Last year I blogged about wanting to find peace in 2014. I struggled a lot with my faith in 2013 and 2014 was more of the same. I really wrestled with it. It was brutal and it brought me pretty low. But, I am happy to say that in the end I did find peace – a lot of it. I let go of a lot of things that I used to think were certain truths. My faith doesn’t really look anything like what it used to look like – but that doesn’t mean it isn’t strong or that I don’t have any. I don’t claim to be truly certain of anything anymore. I believe. I hope. I strive to have faith in something greater and bigger than myself – but I finally found peace when I completely accepted that no one really KNOWS anything for sure. We are all just struggling to be good and be happy. I have complete faith in love, in service to others, in forgiving yourself and others and in trying to do better the next day. I found peace in that.

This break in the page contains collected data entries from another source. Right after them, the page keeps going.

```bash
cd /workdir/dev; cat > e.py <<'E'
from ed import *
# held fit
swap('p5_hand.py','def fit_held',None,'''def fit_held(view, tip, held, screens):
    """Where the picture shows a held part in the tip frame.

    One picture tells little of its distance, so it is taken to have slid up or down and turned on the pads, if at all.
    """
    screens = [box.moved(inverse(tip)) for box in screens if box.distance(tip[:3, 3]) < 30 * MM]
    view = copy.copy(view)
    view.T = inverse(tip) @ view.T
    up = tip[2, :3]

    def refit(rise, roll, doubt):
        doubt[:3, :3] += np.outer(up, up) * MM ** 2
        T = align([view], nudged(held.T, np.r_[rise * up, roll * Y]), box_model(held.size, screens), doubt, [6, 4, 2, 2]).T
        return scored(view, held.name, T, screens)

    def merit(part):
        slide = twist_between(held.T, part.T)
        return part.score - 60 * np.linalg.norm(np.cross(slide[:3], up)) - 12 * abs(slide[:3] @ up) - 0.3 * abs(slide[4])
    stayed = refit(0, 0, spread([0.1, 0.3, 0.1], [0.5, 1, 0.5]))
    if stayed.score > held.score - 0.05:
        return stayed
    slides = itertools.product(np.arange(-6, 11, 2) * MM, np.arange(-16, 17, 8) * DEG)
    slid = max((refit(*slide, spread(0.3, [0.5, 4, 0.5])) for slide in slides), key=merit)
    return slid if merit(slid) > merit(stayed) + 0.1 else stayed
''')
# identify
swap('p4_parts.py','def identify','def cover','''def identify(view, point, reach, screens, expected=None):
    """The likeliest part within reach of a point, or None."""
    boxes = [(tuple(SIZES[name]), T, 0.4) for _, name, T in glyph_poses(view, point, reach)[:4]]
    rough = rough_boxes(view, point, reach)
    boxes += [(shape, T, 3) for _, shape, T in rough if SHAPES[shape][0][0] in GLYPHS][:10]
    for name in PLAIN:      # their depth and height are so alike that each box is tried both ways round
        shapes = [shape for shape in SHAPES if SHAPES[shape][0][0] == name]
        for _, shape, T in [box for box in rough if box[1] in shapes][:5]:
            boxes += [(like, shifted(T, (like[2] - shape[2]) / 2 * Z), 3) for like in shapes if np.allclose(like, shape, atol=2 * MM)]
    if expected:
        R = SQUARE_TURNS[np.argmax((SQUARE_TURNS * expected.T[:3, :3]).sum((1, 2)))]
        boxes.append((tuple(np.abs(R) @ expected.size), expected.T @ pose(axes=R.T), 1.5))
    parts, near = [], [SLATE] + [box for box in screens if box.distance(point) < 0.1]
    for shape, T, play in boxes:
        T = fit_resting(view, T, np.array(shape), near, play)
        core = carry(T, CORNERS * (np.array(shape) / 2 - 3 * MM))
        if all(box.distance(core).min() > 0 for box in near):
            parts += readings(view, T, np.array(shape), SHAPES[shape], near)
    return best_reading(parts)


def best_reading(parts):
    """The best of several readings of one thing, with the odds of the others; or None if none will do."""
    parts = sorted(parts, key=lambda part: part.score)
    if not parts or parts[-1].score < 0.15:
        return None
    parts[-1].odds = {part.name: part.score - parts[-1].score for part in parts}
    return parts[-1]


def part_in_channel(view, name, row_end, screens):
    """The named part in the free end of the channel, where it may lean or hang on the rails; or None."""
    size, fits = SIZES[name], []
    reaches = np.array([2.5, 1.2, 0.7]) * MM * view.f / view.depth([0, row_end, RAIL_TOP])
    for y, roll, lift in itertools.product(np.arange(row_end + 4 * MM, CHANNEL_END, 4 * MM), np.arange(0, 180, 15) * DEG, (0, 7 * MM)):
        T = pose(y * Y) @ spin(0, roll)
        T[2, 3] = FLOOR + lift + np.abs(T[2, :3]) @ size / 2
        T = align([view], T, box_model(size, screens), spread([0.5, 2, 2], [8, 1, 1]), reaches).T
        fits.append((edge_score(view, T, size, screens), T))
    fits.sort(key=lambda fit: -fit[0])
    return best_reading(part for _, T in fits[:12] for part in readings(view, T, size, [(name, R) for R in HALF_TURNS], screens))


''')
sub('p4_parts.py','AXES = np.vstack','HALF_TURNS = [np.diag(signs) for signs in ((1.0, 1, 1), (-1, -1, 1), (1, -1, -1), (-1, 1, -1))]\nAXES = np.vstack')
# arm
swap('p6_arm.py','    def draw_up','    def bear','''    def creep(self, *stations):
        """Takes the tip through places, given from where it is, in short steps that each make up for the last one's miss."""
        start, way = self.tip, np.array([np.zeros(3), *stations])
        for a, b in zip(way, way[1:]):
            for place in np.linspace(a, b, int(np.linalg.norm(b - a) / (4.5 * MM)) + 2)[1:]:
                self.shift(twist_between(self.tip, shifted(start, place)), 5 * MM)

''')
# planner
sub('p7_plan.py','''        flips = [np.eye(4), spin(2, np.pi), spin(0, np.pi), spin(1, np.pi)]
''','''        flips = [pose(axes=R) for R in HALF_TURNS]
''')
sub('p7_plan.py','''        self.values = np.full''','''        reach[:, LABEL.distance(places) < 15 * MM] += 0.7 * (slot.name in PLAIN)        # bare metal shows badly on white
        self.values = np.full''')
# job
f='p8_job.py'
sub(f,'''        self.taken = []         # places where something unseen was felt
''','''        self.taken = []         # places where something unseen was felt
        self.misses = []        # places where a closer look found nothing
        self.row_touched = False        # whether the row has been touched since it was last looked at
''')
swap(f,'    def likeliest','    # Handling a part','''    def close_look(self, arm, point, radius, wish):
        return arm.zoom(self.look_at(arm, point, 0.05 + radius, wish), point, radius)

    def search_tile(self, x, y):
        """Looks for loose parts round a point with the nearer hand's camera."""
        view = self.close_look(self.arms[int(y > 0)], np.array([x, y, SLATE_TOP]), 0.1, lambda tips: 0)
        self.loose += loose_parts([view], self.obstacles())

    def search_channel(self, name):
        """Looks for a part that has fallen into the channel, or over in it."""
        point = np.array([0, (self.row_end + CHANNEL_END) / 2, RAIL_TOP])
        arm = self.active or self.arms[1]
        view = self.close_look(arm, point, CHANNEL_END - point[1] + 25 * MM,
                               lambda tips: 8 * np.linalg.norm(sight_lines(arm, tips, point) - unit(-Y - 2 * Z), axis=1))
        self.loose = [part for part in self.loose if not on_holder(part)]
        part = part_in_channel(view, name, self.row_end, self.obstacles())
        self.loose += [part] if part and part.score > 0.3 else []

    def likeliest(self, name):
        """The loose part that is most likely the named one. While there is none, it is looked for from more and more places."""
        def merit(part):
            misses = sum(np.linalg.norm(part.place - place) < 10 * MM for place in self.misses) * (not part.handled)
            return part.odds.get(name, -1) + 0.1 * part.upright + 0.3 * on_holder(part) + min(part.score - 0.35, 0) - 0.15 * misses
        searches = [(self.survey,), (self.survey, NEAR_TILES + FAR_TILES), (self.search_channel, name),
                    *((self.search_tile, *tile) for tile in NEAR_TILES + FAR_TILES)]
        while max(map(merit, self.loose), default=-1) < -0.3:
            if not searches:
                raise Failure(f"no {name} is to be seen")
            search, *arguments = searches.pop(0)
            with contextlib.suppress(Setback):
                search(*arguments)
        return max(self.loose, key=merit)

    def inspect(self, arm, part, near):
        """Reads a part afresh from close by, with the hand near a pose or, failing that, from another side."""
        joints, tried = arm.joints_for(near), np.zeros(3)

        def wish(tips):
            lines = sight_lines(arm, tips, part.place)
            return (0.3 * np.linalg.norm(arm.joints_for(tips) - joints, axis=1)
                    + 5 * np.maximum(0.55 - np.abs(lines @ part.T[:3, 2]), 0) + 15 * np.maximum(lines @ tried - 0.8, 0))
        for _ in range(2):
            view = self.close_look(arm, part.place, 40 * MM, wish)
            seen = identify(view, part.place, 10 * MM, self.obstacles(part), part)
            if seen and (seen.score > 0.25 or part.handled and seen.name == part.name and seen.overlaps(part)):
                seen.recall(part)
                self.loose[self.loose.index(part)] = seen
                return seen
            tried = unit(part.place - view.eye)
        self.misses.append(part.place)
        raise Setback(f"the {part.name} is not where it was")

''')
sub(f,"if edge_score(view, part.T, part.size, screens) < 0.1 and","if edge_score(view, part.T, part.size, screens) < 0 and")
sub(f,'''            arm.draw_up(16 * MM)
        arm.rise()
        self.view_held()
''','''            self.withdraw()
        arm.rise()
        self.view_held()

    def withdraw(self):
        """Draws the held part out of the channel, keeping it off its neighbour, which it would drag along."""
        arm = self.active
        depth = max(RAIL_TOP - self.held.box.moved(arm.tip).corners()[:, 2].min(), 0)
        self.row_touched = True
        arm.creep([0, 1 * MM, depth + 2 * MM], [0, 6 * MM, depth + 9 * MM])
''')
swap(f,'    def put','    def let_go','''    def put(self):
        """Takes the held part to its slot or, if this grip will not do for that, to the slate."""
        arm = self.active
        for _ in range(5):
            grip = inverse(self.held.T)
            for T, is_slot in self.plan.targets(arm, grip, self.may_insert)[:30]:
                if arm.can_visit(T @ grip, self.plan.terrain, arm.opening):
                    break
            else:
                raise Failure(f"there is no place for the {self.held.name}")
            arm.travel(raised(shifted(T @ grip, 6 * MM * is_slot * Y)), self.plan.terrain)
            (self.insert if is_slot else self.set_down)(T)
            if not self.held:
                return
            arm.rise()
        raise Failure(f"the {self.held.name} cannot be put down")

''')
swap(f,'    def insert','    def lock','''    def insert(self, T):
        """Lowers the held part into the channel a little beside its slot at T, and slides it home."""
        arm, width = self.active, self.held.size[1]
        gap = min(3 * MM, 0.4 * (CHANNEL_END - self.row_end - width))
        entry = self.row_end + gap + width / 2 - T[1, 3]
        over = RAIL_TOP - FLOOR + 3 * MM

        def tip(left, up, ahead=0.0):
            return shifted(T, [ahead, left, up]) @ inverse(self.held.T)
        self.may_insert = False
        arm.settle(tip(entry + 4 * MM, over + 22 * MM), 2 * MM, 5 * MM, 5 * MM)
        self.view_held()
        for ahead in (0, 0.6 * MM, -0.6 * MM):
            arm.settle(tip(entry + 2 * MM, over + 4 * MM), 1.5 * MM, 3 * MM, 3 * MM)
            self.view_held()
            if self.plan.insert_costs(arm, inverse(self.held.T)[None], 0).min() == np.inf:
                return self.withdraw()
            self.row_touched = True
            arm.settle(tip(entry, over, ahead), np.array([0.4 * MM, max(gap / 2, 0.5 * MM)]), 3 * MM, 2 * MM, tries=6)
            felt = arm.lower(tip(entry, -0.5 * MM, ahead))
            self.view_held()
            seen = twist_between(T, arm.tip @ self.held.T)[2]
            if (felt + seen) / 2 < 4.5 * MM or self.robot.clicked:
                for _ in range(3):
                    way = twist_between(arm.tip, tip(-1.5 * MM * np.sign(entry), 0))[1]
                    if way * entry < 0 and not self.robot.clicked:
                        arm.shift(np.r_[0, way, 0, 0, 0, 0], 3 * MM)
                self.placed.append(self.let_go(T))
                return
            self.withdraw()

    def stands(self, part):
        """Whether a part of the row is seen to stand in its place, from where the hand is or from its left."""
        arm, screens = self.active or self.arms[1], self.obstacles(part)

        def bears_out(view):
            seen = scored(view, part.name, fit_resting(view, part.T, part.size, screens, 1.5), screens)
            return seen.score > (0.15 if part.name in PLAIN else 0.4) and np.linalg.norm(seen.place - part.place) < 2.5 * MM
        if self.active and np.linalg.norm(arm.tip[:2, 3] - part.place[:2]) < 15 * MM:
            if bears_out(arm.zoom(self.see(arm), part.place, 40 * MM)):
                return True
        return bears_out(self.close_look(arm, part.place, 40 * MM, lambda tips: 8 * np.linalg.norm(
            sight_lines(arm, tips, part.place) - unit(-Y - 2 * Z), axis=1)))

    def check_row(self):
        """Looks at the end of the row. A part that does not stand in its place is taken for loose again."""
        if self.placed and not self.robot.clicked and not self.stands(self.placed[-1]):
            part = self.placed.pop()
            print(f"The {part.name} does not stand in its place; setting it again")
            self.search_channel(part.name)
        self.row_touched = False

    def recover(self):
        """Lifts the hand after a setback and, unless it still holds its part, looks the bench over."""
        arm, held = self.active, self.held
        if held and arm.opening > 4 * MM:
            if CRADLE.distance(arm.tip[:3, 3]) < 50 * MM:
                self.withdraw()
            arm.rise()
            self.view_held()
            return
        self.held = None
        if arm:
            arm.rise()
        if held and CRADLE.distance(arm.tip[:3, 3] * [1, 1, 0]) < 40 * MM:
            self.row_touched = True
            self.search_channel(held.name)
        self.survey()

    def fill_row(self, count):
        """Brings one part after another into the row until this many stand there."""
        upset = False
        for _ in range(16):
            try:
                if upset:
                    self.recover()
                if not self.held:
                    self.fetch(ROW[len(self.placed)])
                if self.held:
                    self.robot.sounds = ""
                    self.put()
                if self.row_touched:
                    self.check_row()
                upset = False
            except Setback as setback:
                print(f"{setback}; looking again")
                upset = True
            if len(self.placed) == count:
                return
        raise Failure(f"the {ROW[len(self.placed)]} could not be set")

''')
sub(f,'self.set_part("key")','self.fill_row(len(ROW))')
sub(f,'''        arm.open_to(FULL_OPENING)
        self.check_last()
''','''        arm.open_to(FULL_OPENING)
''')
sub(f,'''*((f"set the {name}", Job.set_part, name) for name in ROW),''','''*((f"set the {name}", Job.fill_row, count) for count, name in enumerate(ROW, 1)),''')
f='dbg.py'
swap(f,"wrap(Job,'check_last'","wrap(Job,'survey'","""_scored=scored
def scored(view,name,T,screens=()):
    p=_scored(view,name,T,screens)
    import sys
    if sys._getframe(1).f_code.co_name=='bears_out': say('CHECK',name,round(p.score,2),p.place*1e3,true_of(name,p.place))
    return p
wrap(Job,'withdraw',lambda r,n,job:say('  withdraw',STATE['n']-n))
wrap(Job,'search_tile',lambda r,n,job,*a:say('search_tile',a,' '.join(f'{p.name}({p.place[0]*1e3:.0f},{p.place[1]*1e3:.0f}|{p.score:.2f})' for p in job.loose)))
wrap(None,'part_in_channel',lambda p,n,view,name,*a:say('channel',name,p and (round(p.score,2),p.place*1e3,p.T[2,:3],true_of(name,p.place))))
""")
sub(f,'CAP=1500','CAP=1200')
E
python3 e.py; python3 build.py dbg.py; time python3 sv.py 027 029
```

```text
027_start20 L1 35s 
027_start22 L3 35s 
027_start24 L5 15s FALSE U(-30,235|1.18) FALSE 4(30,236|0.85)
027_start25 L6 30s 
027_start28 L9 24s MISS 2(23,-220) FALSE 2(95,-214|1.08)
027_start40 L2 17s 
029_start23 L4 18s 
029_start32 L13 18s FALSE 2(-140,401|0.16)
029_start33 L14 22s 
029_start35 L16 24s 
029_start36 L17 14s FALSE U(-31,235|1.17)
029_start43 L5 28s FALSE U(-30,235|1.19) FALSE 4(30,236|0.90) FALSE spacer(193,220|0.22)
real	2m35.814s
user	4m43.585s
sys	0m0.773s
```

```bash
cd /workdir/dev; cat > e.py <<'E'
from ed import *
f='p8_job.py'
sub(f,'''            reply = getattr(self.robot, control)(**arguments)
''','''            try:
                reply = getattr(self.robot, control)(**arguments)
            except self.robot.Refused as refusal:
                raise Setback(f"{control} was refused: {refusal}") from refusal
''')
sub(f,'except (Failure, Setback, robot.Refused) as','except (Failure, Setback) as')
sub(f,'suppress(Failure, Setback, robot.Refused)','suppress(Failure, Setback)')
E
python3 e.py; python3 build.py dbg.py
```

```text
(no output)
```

This year is going to be a big year for us. We have a lot of change on the horizon – both for our family and for Jane Reaction. I am excited and scared and can’t wait to get going. Other than setting one concrete goal for our family (the amount we want to put away in to savings every month and the one specific thing we are saving for) I decided to leave this year a little more open. I want to feel happy. I want to feel like a good attentive mother. I want to work smarter and provide quality designs for the people I work with. So I am going to set little goals every month that will help me in those areas. I plan on checking back in on those feelings each month and reevaluating what I can do better . So….. here’s to 2015! To change, to happiness and to LOVE!
(Photo taken by my friend Vanessa over Thanksgiving break – I love this little family of mine looking out into our future!)